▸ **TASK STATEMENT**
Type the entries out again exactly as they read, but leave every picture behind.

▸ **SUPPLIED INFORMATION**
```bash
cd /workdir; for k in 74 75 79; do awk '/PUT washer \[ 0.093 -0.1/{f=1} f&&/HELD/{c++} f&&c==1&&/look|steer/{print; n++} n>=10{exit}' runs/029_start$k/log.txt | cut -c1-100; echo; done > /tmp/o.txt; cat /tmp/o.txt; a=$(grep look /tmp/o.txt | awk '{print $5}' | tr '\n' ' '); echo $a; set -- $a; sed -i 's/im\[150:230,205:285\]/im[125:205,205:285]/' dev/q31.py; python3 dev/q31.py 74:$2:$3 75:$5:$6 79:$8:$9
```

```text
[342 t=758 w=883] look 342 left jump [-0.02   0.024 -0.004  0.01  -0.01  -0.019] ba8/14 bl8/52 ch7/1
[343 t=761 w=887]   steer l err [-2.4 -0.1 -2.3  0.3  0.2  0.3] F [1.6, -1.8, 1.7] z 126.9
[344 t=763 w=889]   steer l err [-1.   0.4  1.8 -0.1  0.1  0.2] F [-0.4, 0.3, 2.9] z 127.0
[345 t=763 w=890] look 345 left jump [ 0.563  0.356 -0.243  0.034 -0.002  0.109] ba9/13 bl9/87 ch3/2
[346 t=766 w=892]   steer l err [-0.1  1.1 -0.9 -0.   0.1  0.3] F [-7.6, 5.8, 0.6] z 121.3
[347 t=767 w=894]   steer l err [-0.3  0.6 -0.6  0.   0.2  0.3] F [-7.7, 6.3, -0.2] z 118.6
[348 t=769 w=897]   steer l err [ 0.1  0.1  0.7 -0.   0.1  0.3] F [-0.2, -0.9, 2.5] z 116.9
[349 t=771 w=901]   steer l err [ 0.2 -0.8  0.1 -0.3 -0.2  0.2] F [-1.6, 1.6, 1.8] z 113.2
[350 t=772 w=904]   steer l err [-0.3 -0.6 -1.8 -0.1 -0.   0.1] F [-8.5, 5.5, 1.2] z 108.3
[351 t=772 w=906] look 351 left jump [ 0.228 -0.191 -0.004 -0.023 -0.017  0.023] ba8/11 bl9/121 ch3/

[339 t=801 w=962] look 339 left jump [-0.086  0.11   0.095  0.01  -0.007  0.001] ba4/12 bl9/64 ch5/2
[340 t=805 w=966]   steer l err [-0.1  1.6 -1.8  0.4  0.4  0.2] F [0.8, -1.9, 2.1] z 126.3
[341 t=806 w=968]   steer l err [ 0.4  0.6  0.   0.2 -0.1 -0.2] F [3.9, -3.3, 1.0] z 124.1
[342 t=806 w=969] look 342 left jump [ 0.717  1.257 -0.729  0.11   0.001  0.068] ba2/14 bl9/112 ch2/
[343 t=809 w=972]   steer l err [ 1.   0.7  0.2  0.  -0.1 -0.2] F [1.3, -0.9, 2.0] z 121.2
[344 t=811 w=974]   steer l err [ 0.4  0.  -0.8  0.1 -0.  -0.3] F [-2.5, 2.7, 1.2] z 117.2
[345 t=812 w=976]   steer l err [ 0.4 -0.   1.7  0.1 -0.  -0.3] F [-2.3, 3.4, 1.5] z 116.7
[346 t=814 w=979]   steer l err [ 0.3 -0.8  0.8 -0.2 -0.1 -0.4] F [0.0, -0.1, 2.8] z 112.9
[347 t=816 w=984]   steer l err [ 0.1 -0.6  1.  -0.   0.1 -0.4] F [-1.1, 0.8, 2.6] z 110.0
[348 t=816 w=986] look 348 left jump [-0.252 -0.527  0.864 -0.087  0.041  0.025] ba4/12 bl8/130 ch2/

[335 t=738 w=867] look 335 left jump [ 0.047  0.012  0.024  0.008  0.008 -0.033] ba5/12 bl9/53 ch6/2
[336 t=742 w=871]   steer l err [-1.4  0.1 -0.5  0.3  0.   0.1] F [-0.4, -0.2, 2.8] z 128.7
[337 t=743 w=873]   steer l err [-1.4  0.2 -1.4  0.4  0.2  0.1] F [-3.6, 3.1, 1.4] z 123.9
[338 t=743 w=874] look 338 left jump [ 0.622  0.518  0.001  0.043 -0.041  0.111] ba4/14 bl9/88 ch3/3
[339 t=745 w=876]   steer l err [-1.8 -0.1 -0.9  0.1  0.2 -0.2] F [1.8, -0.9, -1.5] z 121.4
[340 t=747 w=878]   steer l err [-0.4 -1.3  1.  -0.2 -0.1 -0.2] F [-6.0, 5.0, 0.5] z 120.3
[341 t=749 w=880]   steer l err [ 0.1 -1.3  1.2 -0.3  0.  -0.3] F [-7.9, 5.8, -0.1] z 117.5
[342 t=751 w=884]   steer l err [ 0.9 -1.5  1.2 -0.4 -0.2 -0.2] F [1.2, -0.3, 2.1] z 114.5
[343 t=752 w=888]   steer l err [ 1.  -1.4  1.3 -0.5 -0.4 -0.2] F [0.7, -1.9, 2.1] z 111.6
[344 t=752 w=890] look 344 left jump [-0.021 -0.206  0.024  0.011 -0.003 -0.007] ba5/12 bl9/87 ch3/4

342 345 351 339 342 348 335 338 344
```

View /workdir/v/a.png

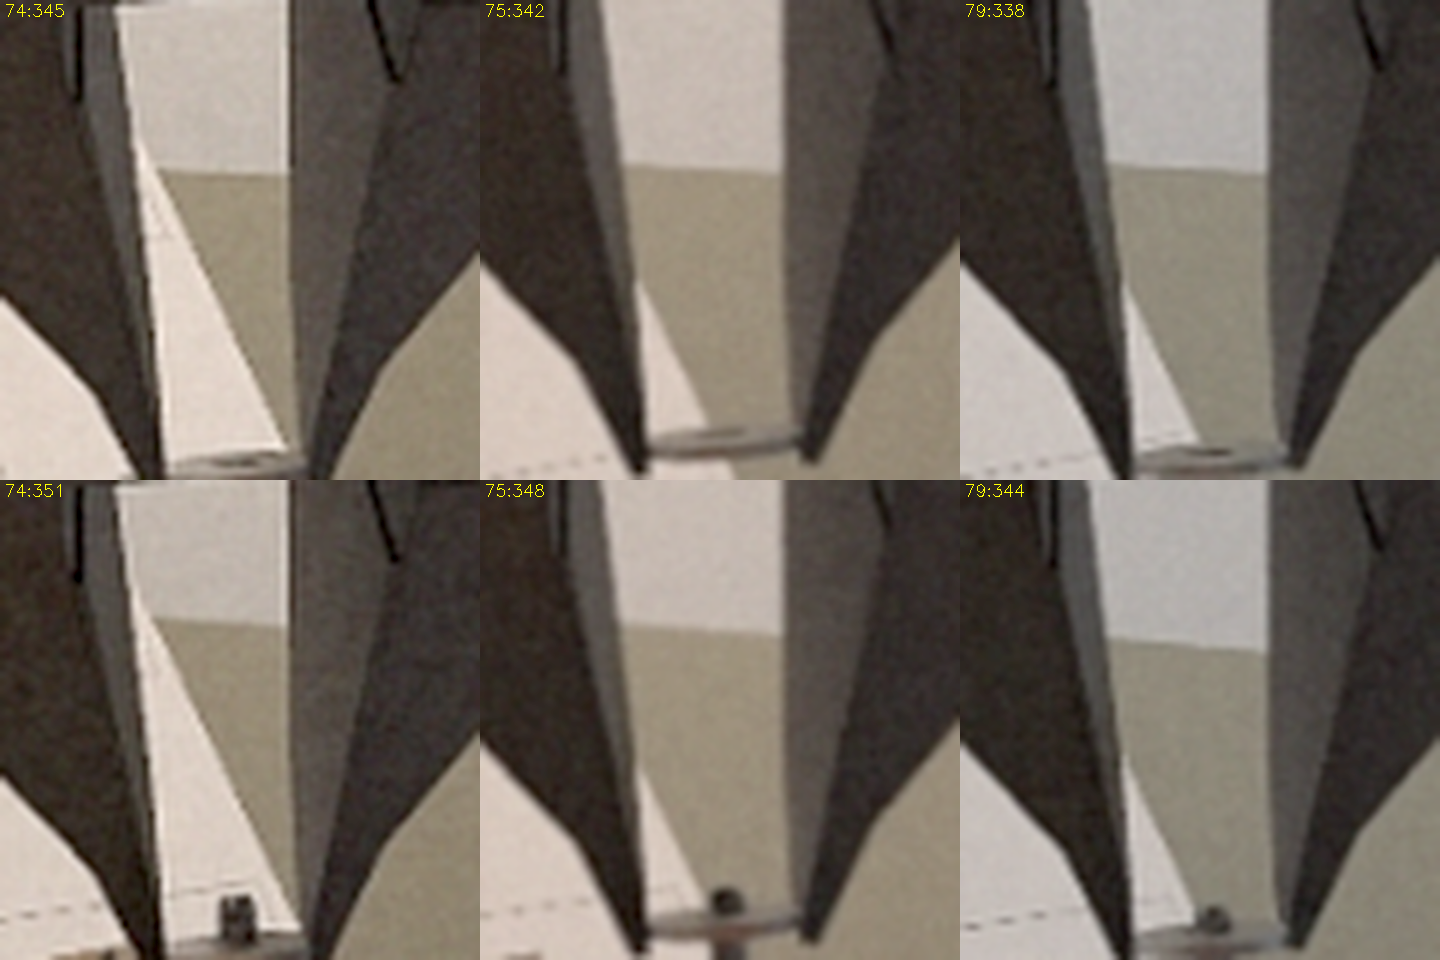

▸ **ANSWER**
```bash
cd /workdir; for k in 74 75 79; do awk '/PUT washer \[ 0.093 -0.1/{f=1} f&&/HELD/{c++} f&&c==1&&/look|steer/{print; n++} n>=10{exit}' runs/029_start$k/log.txt | cut -c1-100; echo; done > /tmp/o.txt; cat /tmp/o.txt; a=$(grep look /tmp/o.txt | awk '{print $5}' | tr '\n' ' '); echo $a; set -- $a; sed -i 's/im\[150:230,205:285\]/im[125:205,205:285]/' dev/q31.py; python3 dev/q31.py 74:$2:$3 75:$5:$6 79:$8:$9
```

```text
[342 t=758 w=883] look 342 left jump [-0.02   0.024 -0.004  0.01  -0.01  -0.019] ba8/14 bl8/52 ch7/1
[343 t=761 w=887]   steer l err [-2.4 -0.1 -2.3  0.3  0.2  0.3] F [1.6, -1.8, 1.7] z 126.9
[344 t=763 w=889]   steer l err [-1.   0.4  1.8 -0.1  0.1  0.2] F [-0.4, 0.3, 2.9] z 127.0
[345 t=763 w=890] look 345 left jump [ 0.563  0.356 -0.243  0.034 -0.002  0.109] ba9/13 bl9/87 ch3/2
[346 t=766 w=892]   steer l err [-0.1  1.1 -0.9 -0.   0.1  0.3] F [-7.6, 5.8, 0.6] z 121.3
[347 t=767 w=894]   steer l err [-0.3  0.6 -0.6  0.   0.2  0.3] F [-7.7, 6.3, -0.2] z 118.6
[348 t=769 w=897]   steer l err [ 0.1  0.1  0.7 -0.   0.1  0.3] F [-0.2, -0.9, 2.5] z 116.9
[349 t=771 w=901]   steer l err [ 0.2 -0.8  0.1 -0.3 -0.2  0.2] F [-1.6, 1.6, 1.8] z 113.2
[350 t=772 w=904]   steer l err [-0.3 -0.6 -1.8 -0.1 -0.   0.1] F [-8.5, 5.5, 1.2] z 108.3
[351 t=772 w=906] look 351 left jump [ 0.228 -0.191 -0.004 -0.023 -0.017  0.023] ba8/11 bl9/121 ch3/

[339 t=801 w=962] look 339 left jump [-0.086  0.11   0.095  0.01  -0.007  0.001] ba4/12 bl9/64 ch5/2
[340 t=805 w=966]   steer l err [-0.1  1.6 -1.8  0.4  0.4  0.2] F [0.8, -1.9, 2.1] z 126.3
[341 t=806 w=968]   steer l err [ 0.4  0.6  0.   0.2 -0.1 -0.2] F [3.9, -3.3, 1.0] z 124.1
[342 t=806 w=969] look 342 left jump [ 0.717  1.257 -0.729  0.11   0.001  0.068] ba2/14 bl9/112 ch2/
[343 t=809 w=972]   steer l err [ 1.   0.7  0.2  0.  -0.1 -0.2] F [1.3, -0.9, 2.0] z 121.2
[344 t=811 w=974]   steer l err [ 0.4  0.  -0.8  0.1 -0.  -0.3] F [-2.5, 2.7, 1.2] z 117.2
[345 t=812 w=976]   steer l err [ 0.4 -0.   1.7  0.1 -0.  -0.3] F [-2.3, 3.4, 1.5] z 116.7
[346 t=814 w=979]   steer l err [ 0.3 -0.8  0.8 -0.2 -0.1 -0.4] F [0.0, -0.1, 2.8] z 112.9
[347 t=816 w=984]   steer l err [ 0.1 -0.6  1.  -0.   0.1 -0.4] F [-1.1, 0.8, 2.6] z 110.0
[348 t=816 w=986] look 348 left jump [-0.252 -0.527  0.864 -0.087  0.041  0.025] ba4/12 bl8/130 ch2/

[335 t=738 w=867] look 335 left jump [ 0.047  0.012  0.024  0.008  0.008 -0.033] ba5/12 bl9/53 ch6/2
[336 t=742 w=871]   steer l err [-1.4  0.1 -0.5  0.3  0.   0.1] F [-0.4, -0.2, 2.8] z 128.7
[337 t=743 w=873]   steer l err [-1.4  0.2 -1.4  0.4  0.2  0.1] F [-3.6, 3.1, 1.4] z 123.9
[338 t=743 w=874] look 338 left jump [ 0.622  0.518  0.001  0.043 -0.041  0.111] ba4/14 bl9/88 ch3/3
[339 t=745 w=876]   steer l err [-1.8 -0.1 -0.9  0.1  0.2 -0.2] F [1.8, -0.9, -1.5] z 121.4
[340 t=747 w=878]   steer l err [-0.4 -1.3  1.  -0.2 -0.1 -0.2] F [-6.0, 5.0, 0.5] z 120.3
[341 t=749 w=880]   steer l err [ 0.1 -1.3  1.2 -0.3  0.  -0.3] F [-7.9, 5.8, -0.1] z 117.5
[342 t=751 w=884]   steer l err [ 0.9 -1.5  1.2 -0.4 -0.2 -0.2] F [1.2, -0.3, 2.1] z 114.5
[343 t=752 w=888]   steer l err [ 1.  -1.4  1.3 -0.5 -0.4 -0.2] F [0.7, -1.9, 2.1] z 111.6
[344 t=752 w=890] look 344 left jump [-0.021 -0.206  0.024  0.011 -0.003 -0.007] ba5/12 bl9/87 ch3/4

342 345 351 339 342 348 335 338 344
```

View /workdir/v/a.png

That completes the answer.